I was hardly a fan of my pop when I was kid, and left home at a tender age. I later understood, of course, that he suffered (quietly) as much as anyone, if not more. After my parents divorced he found and married a whip-smart Texan who saw the kindness in him, and there was a shift. Through long conversations in the few years leading up to his death, I got a grasp of his fierce intelligence and empathy for the world. He'd answer personal questions—the kind that could never be asked—involving his life, loves, and fears. I saw him vulnerable. I confessed things that were far too shameful to otherwise admit out loud to anyone. He inspired and awed and I did not want him to go. He died a soldier of the gentle class.

Sometimes I spot him watering plants in front of his house where he where he died, around the corner from where I now live.

This city is crammed of memories and nostalgias that are my own and not my own—the bus route straight up Broadway, the sweet-screech orchestras of summer cicadas, the low-stakes quality of its place in the world. I returned here from Detroit — a busted, haunted city if ever there was one — because my heart was shattered. (I began to believe that all I had in life to show her was the worst that my world had to offer, until we were living in a house built on sadnesses and sorrows, like all my houses. She didn't deserve that.) Was already in state of untenable brokenness after my father died, a death that slowly became so cataclysmic it divided my history into the before and the after.

And it was like there was nothing else in the world for me to do, and nowhere to go, except, maybe, to Tucson, the one place I swore I'd never return. It's inviting when you’re broken, if you’re getting by on longing, like anything informed by potent boyhood memories and distance. All hallowed and womb-like. I was born here and there's family and all those chemistries beyond DNA and bloodlines. So I split Detroit late spring.

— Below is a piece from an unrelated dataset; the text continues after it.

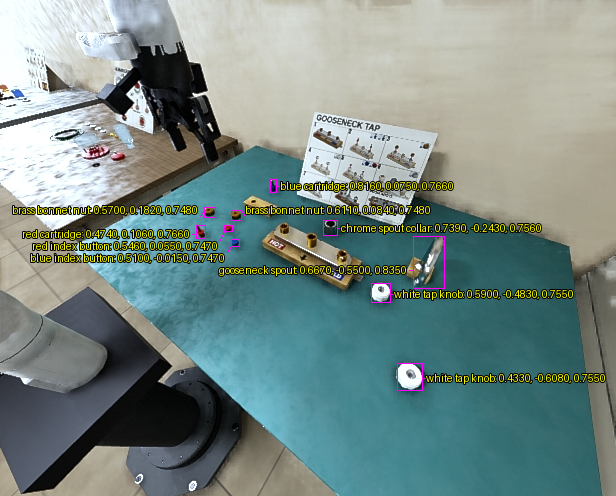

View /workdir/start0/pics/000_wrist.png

I live in a beautifully ragged neighborhood in the middle of town. It's full of chain-link and yucca fenced front yards of gravel and dirt and decorated with home-crafted sun gods or sun-rotted swings or Egyptian-looking cacti. The shut-in next door keeps abandoned trucks under a magnificent pine tree. I wanted in to this milieu, among ghosts of hard-working family men who built lives on a seemingly futile struggles. Like how my dad did. It inspires me more than any gentrified barrio or artist's enclave or blocks teeming with moneyed beardos riding fixed gears.

And Tucson's dusty mesquite and walled-in mountain safety—where overhead jets pierce the quietness, where stupid saguaros wave like they're always happy—reveals a place that will always be lost and found, and haunted. The first thing I remembered upon arriving here again was how the heavy desert scents after rains heal. It's autumn now and despite zero color change, it's so well done. The burnt light softer, the shadows taller, harsh edges at the end of the world gone.